Statistically speaking, I possess the 39th most common haplotype among European caucasians, alongside the 125th.
“So they’re not quite the commonest ones,” Marsh says.
“Let’s face it,” my wife says. “They’re pretty common.”
“It’s a different sort of common,” I say. “This is science.”
Marsh produces my wife’s report. I immediately spot that we share one allele — the aforementioned HLA-A32:01:01. However, this bit of matching type does not mean we are not one another’s type.
“That’s the only one you share,” Marsh says. “You’re quite different, so if the whole sniffing-your-mate-out is to be believed, then you’ve managed to sniff out a good mate.”
It is not a terribly romantic revelation, but it is a relief. As he explains to my wife that her haplotypes are rarer than mine — “much, much rarer,” she says — Marsh can barely conceal his excitement.
You do not need to be a scientist to see that he is withholding some information that pleases him.
“Interestingly, there’s also a B27 knocking around there,” he says.
I know from reading Davis’ book that having a B27 gene increases your risk of contracting ankylosing spondylitis, but I am pretty sure my wife has not got ankylosing spondylitis.
“Occasionally we come across people with types we’ve never seen before,” Marsh says.

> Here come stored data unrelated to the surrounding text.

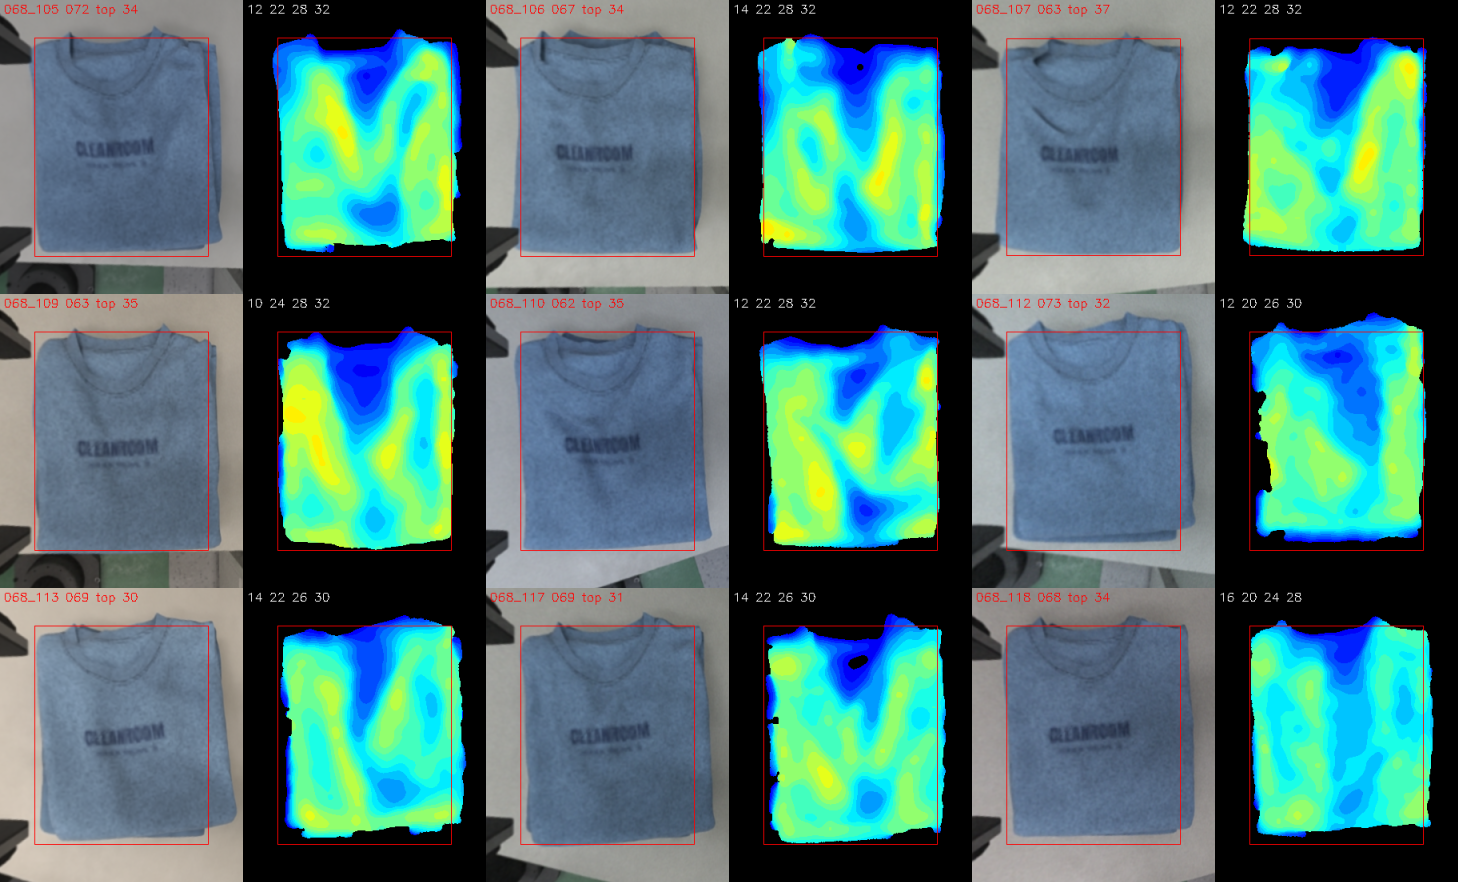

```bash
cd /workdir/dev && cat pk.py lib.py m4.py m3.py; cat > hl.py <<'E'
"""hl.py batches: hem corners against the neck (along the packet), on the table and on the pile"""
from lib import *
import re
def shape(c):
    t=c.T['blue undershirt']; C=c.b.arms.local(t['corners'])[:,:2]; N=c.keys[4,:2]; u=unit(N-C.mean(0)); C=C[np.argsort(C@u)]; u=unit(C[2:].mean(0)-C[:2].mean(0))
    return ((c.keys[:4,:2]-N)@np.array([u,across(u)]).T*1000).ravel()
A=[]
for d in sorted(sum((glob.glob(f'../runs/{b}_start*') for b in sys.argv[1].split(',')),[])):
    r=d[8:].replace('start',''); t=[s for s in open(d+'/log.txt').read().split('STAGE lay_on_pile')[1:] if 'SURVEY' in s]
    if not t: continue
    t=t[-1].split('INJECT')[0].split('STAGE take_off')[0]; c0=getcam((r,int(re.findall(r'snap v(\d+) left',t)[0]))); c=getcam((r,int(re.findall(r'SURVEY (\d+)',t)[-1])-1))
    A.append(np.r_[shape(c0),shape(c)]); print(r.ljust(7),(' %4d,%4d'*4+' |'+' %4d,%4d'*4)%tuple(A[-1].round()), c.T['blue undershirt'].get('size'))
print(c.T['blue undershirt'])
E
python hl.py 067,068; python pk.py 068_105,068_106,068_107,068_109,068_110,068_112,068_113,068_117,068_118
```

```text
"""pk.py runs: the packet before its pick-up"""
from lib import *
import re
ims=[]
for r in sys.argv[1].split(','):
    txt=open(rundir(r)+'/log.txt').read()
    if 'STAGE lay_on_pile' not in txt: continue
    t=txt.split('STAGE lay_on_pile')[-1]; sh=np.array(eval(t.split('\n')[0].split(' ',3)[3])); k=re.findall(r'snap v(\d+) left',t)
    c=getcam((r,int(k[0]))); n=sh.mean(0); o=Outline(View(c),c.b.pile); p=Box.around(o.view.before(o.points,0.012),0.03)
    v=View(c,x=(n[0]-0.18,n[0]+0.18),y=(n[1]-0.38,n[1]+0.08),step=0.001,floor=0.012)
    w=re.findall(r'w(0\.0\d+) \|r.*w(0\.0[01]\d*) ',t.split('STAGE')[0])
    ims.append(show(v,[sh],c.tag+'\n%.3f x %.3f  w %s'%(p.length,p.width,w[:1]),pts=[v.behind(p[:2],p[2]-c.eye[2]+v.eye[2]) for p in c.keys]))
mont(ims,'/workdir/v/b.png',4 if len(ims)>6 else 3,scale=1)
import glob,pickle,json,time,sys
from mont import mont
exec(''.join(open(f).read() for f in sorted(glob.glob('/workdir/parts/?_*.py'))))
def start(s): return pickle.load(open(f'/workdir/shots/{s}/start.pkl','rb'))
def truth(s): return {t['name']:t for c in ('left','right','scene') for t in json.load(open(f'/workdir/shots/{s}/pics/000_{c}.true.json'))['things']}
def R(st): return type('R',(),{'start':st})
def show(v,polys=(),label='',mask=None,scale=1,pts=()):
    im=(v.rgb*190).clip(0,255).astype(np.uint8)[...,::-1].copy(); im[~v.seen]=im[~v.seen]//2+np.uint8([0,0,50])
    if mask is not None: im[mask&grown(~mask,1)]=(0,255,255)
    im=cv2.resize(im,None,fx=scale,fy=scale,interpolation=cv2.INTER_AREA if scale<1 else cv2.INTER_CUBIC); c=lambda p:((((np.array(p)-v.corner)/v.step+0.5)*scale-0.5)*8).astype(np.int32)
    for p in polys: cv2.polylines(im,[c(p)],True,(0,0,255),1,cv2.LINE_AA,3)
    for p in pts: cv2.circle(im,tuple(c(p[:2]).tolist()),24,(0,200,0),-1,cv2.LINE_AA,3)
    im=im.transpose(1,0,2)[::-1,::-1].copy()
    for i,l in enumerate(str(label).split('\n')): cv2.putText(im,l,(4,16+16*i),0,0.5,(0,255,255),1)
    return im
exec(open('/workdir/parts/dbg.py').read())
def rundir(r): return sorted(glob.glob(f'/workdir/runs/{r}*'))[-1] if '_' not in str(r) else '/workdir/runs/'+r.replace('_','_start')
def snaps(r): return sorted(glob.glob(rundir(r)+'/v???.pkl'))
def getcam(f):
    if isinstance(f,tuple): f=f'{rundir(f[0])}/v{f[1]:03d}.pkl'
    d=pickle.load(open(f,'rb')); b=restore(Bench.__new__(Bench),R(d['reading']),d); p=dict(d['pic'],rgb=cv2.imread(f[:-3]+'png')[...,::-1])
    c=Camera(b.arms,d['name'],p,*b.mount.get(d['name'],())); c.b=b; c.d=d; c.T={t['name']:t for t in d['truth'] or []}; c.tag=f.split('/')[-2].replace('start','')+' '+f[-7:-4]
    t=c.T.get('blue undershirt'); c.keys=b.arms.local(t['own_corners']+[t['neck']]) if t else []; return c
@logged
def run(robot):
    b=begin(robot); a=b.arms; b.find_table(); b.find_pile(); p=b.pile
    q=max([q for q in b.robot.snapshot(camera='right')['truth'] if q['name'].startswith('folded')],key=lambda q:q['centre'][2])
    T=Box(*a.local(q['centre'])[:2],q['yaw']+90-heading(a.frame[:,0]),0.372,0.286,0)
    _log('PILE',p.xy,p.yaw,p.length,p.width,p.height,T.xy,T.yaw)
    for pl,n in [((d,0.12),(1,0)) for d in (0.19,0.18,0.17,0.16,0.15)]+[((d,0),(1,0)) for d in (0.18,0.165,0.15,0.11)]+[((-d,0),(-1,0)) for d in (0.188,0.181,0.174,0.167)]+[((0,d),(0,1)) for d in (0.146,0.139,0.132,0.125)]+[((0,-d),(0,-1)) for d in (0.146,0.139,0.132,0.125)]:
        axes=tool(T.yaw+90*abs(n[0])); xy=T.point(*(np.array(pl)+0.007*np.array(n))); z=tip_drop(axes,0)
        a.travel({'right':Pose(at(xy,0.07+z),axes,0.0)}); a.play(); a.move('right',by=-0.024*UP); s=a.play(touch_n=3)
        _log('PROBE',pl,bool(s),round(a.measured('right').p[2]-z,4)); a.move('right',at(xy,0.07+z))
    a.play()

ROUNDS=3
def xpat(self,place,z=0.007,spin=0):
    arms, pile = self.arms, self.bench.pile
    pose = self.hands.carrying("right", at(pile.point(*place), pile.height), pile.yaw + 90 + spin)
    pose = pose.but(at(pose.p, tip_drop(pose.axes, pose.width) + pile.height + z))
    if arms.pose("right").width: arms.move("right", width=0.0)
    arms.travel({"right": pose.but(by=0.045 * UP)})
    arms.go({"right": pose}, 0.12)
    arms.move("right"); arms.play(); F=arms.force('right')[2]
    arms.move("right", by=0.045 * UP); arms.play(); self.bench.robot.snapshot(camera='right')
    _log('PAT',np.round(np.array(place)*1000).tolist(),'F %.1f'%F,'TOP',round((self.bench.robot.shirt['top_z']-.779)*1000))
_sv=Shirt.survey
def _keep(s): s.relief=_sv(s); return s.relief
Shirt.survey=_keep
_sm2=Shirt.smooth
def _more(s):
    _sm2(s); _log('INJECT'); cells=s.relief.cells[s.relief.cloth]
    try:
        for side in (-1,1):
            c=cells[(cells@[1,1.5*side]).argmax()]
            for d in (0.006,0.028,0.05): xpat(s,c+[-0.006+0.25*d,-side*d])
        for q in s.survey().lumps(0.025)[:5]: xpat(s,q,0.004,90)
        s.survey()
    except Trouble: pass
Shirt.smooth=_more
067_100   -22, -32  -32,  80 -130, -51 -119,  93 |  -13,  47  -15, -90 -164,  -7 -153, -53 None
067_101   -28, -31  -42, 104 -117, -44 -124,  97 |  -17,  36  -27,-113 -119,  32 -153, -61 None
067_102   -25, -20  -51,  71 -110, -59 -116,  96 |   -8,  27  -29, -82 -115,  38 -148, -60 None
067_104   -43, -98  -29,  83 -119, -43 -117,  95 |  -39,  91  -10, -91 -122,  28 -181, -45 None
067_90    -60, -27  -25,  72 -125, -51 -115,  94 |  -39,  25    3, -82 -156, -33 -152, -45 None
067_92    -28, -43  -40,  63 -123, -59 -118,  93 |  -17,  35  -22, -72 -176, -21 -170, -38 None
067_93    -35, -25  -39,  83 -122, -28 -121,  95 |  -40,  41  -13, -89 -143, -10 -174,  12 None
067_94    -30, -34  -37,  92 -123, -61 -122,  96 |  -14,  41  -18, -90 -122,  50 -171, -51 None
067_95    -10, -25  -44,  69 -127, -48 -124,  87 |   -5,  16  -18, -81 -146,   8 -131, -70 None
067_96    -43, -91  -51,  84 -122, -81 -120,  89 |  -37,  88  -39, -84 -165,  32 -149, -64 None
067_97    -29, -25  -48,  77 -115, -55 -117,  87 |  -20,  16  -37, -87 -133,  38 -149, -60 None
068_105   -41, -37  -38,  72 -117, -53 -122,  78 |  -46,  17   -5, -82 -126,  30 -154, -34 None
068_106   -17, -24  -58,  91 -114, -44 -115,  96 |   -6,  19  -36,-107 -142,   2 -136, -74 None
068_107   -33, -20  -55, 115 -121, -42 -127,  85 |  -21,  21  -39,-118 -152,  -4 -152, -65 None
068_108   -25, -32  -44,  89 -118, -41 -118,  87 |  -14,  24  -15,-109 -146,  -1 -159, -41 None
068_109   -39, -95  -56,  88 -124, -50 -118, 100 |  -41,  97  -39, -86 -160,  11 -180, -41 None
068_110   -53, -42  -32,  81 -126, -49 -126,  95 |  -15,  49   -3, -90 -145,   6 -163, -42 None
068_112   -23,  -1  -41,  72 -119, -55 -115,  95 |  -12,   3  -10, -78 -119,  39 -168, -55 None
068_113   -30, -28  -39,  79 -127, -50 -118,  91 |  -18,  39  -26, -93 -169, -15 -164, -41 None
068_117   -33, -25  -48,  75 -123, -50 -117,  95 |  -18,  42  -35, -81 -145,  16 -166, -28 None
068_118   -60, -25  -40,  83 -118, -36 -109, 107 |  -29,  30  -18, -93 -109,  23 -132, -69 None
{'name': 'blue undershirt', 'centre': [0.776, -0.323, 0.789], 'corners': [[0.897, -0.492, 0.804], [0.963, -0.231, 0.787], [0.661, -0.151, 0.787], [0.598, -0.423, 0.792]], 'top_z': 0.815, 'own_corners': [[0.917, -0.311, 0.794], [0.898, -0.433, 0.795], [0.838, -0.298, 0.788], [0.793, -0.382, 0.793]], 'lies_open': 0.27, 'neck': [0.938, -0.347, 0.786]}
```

Oh goodness, I think. Not her.
“You have a new B27 allele that we’ve never seen before in the world,” he says. “We’ll be sequencing you properly, your sequence will go in the database, and we’ll give it a new number.”
My wife beams.
“I feel like I’ve won a rosette!” she says.
She instantly forgets why we have come — to test our compatibility. She is no longer interested in that little piece of good news. On the car ride home she is insufferable.
“I can’t wait to tell everyone I’ve got an unknown — what have I got?” she asks.
“An allele,” I say.
“A brand new allele,” she says. “Yours are all common, whereas mine is unique, like me.”
“That’s great,” I say. “Good luck finding a match for your next bone marrow transplant.”
Later I feel bad about saying this, because she is my wife, and she is unique. I smelled her out of thousands.